Répondre aux employés

Les employeurs du secteur de la santé doivent également faire preuve de légèreté lorsqu’ils réagissent au contenu négatif des médias sociaux publié par les employés. Comme nous en avons discuté dans notre édition de mai 2020 de ce bulletin, les publications des employés traitant des conditions de travail sont souvent protégées en vertu du premier amendement de la Constitution américaine ou du National Labor Relations Act (NLRA). En effet, les employés du secteur public bénéficient des protections du premier amendement lorsque leur discours concerne «une question d’intérêt public», tandis que les employés du secteur privé sont légalement protégés lorsqu’ils publient du contenu traitant des salaires, des heures ou des conditions d’emploi.

Le Conseil national des relations du travail (NLRB) a récemment intenté des poursuites contre des employeurs pour avoir indûment restreint le contenu des médias sociaux et pour étouffer le discours en mettant en œuvre des politiques de médias sociaux trop larges. Compte tenu de ces écueils potentiels, nous vous encourageons à travailler avec un avocat pour examiner les politiques applicables en matière de médias sociaux et vous assurer qu’elles sont conformes aux directives récentes du NLRB. [CVS Health] et ne peut être raisonnablement interprété comme interdisant aux employés de discuter des salaires, des heures et des conditions de travail.

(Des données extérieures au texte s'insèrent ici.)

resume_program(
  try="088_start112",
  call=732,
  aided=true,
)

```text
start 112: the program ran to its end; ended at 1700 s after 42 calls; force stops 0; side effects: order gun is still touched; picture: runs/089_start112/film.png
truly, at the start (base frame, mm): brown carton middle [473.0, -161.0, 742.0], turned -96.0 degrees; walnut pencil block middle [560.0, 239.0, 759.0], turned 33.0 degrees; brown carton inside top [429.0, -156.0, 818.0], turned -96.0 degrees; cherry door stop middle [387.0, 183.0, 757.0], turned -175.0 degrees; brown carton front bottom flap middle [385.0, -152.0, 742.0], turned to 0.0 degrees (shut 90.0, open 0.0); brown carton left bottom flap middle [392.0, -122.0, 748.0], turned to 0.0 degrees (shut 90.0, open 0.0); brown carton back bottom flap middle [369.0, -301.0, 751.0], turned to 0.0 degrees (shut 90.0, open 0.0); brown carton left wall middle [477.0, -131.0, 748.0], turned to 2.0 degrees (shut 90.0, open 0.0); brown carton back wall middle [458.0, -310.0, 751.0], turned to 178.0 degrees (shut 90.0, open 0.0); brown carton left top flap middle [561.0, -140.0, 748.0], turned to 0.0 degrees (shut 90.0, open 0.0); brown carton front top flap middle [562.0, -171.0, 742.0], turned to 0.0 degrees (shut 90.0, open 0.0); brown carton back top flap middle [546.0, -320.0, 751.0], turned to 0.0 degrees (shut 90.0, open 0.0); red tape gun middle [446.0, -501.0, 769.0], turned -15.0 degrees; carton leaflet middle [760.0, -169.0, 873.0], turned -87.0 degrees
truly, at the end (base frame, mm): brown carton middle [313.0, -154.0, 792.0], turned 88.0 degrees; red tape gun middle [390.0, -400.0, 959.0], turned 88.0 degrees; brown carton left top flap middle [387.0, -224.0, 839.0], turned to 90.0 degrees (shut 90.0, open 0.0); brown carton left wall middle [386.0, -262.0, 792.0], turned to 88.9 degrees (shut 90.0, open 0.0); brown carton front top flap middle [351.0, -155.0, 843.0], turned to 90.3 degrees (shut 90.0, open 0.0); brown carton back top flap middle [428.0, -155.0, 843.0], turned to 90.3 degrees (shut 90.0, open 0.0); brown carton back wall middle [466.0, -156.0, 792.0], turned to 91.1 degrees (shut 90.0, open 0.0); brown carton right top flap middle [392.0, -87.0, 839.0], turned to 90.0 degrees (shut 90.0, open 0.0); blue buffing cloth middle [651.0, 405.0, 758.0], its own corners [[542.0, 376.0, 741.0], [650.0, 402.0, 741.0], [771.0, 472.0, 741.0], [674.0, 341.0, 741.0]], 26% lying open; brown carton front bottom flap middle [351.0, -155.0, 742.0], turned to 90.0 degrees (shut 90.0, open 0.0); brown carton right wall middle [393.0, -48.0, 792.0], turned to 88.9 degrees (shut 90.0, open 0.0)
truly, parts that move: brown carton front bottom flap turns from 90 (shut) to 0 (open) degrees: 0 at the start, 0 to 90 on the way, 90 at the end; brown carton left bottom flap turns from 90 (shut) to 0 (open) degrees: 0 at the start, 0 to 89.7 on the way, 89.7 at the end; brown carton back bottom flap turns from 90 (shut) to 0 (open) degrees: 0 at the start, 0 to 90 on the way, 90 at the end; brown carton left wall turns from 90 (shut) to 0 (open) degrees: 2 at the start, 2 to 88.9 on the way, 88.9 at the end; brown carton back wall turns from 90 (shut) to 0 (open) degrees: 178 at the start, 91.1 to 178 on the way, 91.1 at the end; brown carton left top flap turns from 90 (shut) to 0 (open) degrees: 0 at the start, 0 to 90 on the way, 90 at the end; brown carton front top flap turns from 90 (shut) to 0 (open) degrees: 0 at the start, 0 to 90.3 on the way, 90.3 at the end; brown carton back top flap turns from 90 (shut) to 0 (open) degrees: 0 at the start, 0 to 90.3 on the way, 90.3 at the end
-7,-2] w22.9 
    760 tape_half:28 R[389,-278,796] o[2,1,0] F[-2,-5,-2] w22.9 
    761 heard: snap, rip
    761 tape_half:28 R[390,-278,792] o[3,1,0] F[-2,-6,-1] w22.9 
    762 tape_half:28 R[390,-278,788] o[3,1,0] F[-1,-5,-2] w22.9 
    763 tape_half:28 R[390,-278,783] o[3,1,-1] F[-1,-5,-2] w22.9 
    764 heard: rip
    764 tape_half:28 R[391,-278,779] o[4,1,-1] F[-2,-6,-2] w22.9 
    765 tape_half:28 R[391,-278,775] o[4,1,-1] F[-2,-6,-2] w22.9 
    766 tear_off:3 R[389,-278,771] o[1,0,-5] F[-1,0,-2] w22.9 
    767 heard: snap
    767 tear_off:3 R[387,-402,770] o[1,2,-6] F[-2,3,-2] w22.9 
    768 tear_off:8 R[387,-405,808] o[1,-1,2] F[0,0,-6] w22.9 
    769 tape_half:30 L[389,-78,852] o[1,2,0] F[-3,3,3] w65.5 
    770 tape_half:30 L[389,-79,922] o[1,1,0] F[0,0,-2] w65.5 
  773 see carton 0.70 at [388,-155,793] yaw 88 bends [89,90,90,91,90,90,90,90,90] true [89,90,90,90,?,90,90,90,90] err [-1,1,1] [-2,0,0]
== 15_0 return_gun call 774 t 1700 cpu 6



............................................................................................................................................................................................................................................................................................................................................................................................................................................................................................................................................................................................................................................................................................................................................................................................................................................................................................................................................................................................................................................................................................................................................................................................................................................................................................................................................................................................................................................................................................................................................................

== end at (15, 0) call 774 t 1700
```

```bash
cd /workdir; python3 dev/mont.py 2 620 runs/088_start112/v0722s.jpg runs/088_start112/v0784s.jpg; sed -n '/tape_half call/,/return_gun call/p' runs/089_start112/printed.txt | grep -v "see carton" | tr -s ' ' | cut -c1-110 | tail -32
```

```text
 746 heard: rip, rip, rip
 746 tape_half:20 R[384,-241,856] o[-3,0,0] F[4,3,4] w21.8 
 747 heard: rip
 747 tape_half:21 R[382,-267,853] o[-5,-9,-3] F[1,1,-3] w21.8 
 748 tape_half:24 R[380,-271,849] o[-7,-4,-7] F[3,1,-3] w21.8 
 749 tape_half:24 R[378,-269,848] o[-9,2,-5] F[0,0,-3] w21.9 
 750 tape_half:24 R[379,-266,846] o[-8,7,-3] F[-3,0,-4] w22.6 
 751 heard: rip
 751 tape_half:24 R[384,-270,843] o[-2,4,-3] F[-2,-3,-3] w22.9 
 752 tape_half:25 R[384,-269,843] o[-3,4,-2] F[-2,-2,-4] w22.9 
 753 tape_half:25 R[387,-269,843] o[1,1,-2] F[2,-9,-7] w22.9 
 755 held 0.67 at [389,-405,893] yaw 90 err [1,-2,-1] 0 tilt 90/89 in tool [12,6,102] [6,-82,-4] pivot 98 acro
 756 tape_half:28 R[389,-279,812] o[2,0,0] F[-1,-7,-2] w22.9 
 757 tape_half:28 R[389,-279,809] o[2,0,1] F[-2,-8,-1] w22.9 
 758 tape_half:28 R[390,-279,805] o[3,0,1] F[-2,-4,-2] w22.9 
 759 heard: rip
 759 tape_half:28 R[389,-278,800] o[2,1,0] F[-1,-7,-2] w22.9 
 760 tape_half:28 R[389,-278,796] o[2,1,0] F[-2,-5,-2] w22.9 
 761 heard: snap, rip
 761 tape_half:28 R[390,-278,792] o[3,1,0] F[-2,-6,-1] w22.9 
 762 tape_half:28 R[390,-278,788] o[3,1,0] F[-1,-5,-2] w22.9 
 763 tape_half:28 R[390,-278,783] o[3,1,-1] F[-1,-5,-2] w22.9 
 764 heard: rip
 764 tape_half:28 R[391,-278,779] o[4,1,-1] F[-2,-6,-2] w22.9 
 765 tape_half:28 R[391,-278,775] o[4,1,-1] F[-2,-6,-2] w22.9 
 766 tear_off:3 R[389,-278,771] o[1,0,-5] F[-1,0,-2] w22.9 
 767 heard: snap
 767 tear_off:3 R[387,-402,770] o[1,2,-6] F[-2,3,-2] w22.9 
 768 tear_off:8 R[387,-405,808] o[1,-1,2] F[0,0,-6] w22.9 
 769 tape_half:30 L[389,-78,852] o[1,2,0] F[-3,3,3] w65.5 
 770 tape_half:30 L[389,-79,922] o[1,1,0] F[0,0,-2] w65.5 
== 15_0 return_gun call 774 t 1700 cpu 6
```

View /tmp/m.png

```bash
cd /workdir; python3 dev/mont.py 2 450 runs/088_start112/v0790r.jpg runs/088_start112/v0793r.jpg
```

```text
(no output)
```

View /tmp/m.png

Répondre aux fournisseurs et aux entrepreneurs – y compris les médecins

Récemment, un hôpital californien a suspendu les privilèges du personnel médical d’un médecin après avoir publié publiquement une vidéo sur les réseaux sociaux faisant honte à ses collègues pour ne pas avoir suivi les protocoles de distanciation sociale COVID-19 dans un restaurant près de l’hôpital où ils auraient travaillé. L’incident a attiré l’attention des médias nationaux après que le médecin a intenté une action en justice devant la Cour supérieure du comté d’Orange, alléguant que l’hôpital avait exercé des représailles contre elle parce qu’elle avait signalé «des soins et des conditions de patient insalubres». Le procès est en cours.

Les organisations de soins de santé ont une plus grande latitude pour traiter le contenu négatif publié par les fournisseurs et les sous-traitants, car ces non-employés ne sont pas protégés par la NLRA. Cela dit, la suspension ou la résiliation par un hôpital des privilèges du personnel médical d’un médecin doit se faire conformément aux règlements administratifs du personnel médical et, le cas échéant, au processus d’examen par les pairs.

Par exemple, la Californie exige une audition des preuves devant l’organe d’examen par les pairs du personnel médical lorsque la discipline proposée par le médecin est «fondée sur une cause ou une raison disciplinaire médicale». En outre, vous devez faire attention à examiner vos contrats de fournisseur et à évaluer toute responsabilité conjointe de l’employeur si l’individu prétend que toute mesure défavorable prise était en représailles pour avoir soulevé des problèmes de sécurité des patients.

Conclusion

Il est impératif que les employeurs du secteur de la santé fassent preuve de prudence (et travaillent en tandem avec un avocat) avant de répondre au contenu négatif des médias sociaux. Cette approche est difficile – en particulier dans l’environnement COVID-19 actuel – mais est certaine de produire des avantages à long terme.